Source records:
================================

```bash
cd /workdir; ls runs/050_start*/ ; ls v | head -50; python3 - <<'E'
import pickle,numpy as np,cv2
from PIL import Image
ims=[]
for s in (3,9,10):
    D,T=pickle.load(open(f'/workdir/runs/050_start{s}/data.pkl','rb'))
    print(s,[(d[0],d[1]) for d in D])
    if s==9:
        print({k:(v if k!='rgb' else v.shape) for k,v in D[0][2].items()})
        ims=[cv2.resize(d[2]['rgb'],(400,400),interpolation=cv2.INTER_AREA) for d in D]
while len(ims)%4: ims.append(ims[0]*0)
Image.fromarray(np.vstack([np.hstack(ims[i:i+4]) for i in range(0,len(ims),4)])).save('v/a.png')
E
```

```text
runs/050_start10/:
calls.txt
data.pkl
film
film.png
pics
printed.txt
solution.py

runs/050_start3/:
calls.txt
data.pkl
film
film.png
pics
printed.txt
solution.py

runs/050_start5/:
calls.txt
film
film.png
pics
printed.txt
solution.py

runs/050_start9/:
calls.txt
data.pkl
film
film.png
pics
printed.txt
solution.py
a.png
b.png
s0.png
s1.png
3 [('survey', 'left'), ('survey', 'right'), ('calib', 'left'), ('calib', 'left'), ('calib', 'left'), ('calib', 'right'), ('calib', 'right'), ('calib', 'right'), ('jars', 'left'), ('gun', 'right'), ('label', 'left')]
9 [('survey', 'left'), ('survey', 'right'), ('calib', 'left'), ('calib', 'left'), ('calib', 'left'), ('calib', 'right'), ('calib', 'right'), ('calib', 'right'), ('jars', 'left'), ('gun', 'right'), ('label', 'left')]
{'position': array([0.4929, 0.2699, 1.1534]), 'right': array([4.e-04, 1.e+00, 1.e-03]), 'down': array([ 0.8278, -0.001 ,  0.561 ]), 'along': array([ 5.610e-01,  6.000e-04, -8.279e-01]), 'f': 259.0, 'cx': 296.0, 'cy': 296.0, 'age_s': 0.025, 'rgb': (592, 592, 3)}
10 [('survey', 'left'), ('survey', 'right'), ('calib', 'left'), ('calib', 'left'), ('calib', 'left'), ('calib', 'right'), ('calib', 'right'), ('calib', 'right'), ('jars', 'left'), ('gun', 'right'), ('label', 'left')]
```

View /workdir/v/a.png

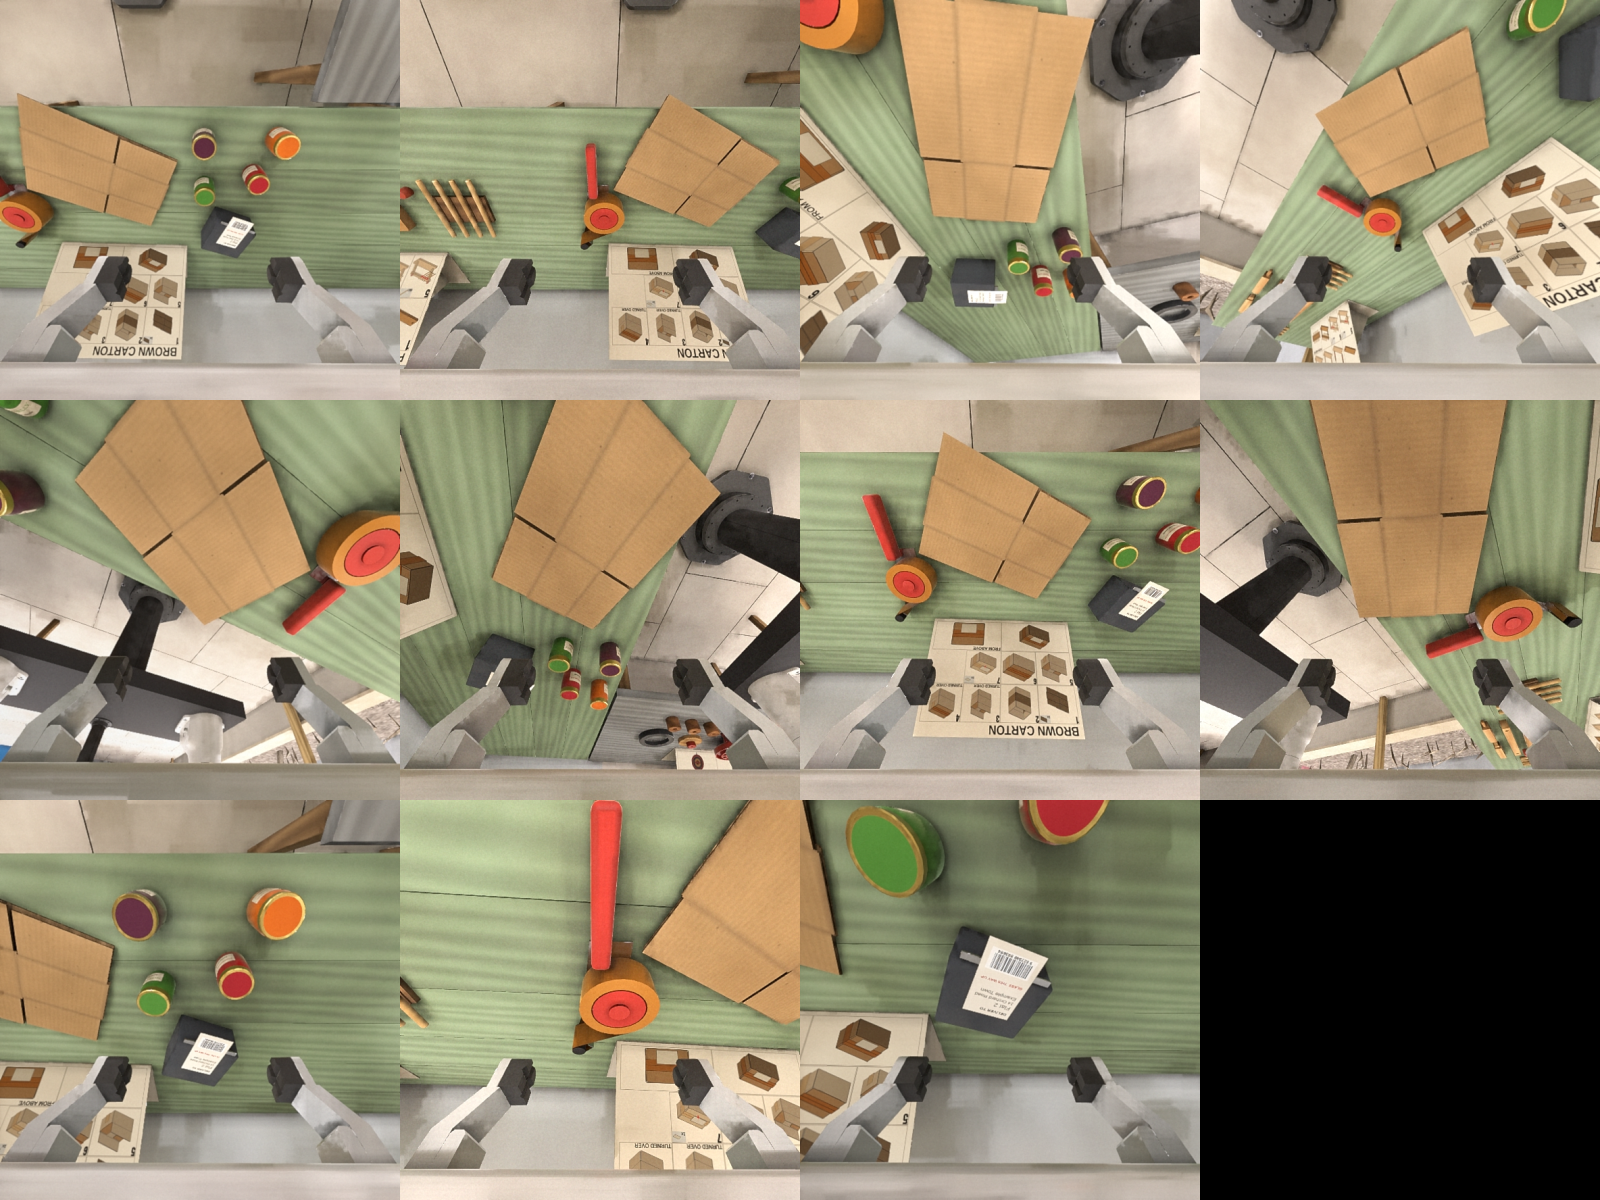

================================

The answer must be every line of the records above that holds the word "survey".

3 [('survey', 'left'), ('survey', 'right'), ('calib', 'left'), ('calib', 'left'), ('calib', 'left'), ('calib', 'right'), ('calib', 'right'), ('calib', 'right'), ('jars', 'left'), ('gun', 'right'), ('label', 'left')]
9 [('survey', 'left'), ('survey', 'right'), ('calib', 'left'), ('calib', 'left'), ('calib', 'left'), ('calib', 'right'), ('calib', 'right'), ('calib', 'right'), ('jars', 'left'), ('gun', 'right'), ('label', 'left')]
10 [('survey', 'left'), ('survey', 'right'), ('calib', 'left'), ('calib', 'left'), ('calib', 'left'), ('calib', 'right'), ('calib', 'right'), ('calib', 'right'), ('jars', 'left'), ('gun', 'right'), ('label', 'left')]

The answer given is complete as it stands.